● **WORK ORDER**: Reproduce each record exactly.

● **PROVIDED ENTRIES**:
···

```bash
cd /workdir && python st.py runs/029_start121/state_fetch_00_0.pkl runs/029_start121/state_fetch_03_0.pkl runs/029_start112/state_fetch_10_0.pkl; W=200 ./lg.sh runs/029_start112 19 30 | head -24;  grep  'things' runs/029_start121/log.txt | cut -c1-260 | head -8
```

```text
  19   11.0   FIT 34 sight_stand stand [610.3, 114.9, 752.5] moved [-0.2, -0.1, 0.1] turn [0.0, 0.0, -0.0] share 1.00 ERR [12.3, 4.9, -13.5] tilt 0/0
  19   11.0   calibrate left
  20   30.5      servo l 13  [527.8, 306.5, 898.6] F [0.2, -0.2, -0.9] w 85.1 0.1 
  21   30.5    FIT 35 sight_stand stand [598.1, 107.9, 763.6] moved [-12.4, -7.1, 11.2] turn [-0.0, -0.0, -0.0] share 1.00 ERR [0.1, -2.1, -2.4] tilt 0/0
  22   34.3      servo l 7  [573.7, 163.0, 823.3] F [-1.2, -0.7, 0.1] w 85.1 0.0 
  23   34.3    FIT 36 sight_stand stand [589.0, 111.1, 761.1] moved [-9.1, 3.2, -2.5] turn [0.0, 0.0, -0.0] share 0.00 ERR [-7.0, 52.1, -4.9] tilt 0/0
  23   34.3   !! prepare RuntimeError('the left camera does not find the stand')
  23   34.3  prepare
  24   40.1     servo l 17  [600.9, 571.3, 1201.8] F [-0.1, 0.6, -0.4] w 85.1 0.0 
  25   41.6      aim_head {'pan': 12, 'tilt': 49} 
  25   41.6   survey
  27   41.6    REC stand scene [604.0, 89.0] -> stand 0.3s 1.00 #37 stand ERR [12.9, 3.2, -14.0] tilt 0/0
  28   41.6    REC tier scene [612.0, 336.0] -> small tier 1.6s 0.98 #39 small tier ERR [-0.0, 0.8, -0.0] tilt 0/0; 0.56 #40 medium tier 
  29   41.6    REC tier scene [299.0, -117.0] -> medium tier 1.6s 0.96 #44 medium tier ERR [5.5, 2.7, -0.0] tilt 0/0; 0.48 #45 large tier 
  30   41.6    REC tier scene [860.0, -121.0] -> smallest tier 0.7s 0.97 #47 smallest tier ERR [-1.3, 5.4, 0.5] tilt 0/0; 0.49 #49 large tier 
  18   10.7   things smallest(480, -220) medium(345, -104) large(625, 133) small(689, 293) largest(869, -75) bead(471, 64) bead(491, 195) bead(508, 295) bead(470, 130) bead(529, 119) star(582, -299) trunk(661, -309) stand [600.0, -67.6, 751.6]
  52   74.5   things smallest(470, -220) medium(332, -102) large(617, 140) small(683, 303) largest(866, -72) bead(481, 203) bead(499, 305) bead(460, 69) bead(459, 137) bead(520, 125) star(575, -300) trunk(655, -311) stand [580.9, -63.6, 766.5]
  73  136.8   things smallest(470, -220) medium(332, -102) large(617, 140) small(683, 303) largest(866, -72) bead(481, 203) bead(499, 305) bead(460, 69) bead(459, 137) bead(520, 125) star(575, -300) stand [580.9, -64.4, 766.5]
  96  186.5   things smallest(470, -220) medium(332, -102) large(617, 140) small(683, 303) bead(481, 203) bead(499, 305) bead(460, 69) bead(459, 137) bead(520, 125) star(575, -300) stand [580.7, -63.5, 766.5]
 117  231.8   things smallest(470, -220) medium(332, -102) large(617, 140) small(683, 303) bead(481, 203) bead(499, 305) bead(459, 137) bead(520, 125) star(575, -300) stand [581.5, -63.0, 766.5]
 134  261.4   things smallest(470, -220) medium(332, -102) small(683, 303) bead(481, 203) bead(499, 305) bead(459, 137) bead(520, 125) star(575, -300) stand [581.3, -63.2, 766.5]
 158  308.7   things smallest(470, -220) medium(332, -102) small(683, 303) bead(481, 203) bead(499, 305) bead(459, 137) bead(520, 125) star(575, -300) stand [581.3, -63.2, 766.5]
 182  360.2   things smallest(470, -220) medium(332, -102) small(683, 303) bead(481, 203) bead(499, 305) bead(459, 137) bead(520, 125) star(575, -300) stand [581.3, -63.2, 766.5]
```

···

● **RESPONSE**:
```bash
cd /workdir && python st.py runs/029_start121/state_fetch_00_0.pkl runs/029_start121/state_fetch_03_0.pkl runs/029_start112/state_fetch_10_0.pkl; W=200 ./lg.sh runs/029_start112 19 30 | head -24;  grep  'things' runs/029_start121/log.txt | cut -c1-260 | head -8
```

```text
  19   11.0   FIT 34 sight_stand stand [610.3, 114.9, 752.5] moved [-0.2, -0.1, 0.1] turn [0.0, 0.0, -0.0] share 1.00 ERR [12.3, 4.9, -13.5] tilt 0/0
  19   11.0   calibrate left
  20   30.5      servo l 13  [527.8, 306.5, 898.6] F [0.2, -0.2, -0.9] w 85.1 0.1 
  21   30.5    FIT 35 sight_stand stand [598.1, 107.9, 763.6] moved [-12.4, -7.1, 11.2] turn [-0.0, -0.0, -0.0] share 1.00 ERR [0.1, -2.1, -2.4] tilt 0/0
  22   34.3      servo l 7  [573.7, 163.0, 823.3] F [-1.2, -0.7, 0.1] w 85.1 0.0 
  23   34.3    FIT 36 sight_stand stand [589.0, 111.1, 761.1] moved [-9.1, 3.2, -2.5] turn [0.0, 0.0, -0.0] share 0.00 ERR [-7.0, 52.1, -4.9] tilt 0/0
  23   34.3   !! prepare RuntimeError('the left camera does not find the stand')
  23   34.3  prepare
  24   40.1     servo l 17  [600.9, 571.3, 1201.8] F [-0.1, 0.6, -0.4] w 85.1 0.0 
  25   41.6      aim_head {'pan': 12, 'tilt': 49} 
  25   41.6   survey
  27   41.6    REC stand scene [604.0, 89.0] -> stand 0.3s 1.00 #37 stand ERR [12.9, 3.2, -14.0] tilt 0/0
  28   41.6    REC tier scene [612.0, 336.0] -> small tier 1.6s 0.98 #39 small tier ERR [-0.0, 0.8, -0.0] tilt 0/0; 0.56 #40 medium tier 
  29   41.6    REC tier scene [299.0, -117.0] -> medium tier 1.6s 0.96 #44 medium tier ERR [5.5, 2.7, -0.0] tilt 0/0; 0.48 #45 large tier 
  30   41.6    REC tier scene [860.0, -121.0] -> smallest tier 0.7s 0.97 #47 smallest tier ERR [-1.3, 5.4, 0.5] tilt 0/0; 0.49 #49 large tier 
  18   10.7   things smallest(480, -220) medium(345, -104) large(625, 133) small(689, 293) largest(869, -75) bead(471, 64) bead(491, 195) bead(508, 295) bead(470, 130) bead(529, 119) star(582, -299) trunk(661, -309) stand [600.0, -67.6, 751.6]
  52   74.5   things smallest(470, -220) medium(332, -102) large(617, 140) small(683, 303) largest(866, -72) bead(481, 203) bead(499, 305) bead(460, 69) bead(459, 137) bead(520, 125) star(575, -300) trunk(655, -311) stand [580.9, -63.6, 766.5]
  73  136.8   things smallest(470, -220) medium(332, -102) large(617, 140) small(683, 303) largest(866, -72) bead(481, 203) bead(499, 305) bead(460, 69) bead(459, 137) bead(520, 125) star(575, -300) stand [580.9, -64.4, 766.5]
  96  186.5   things smallest(470, -220) medium(332, -102) large(617, 140) small(683, 303) bead(481, 203) bead(499, 305) bead(460, 69) bead(459, 137) bead(520, 125) star(575, -300) stand [580.7, -63.5, 766.5]
 117  231.8   things smallest(470, -220) medium(332, -102) large(617, 140) small(683, 303) bead(481, 203) bead(499, 305) bead(459, 137) bead(520, 125) star(575, -300) stand [581.5, -63.0, 766.5]
 134  261.4   things smallest(470, -220) medium(332, -102) small(683, 303) bead(481, 203) bead(499, 305) bead(459, 137) bead(520, 125) star(575, -300) stand [581.3, -63.2, 766.5]
 158  308.7   things smallest(470, -220) medium(332, -102) small(683, 303) bead(481, 203) bead(499, 305) bead(459, 137) bead(520, 125) star(575, -300) stand [581.3, -63.2, 766.5]
 182  360.2   things smallest(470, -220) medium(332, -102) small(683, 303) bead(481, 203) bead(499, 305) bead(459, 137) bead(520, 125) star(575, -300) stand [581.3, -63.2, 766.5]
```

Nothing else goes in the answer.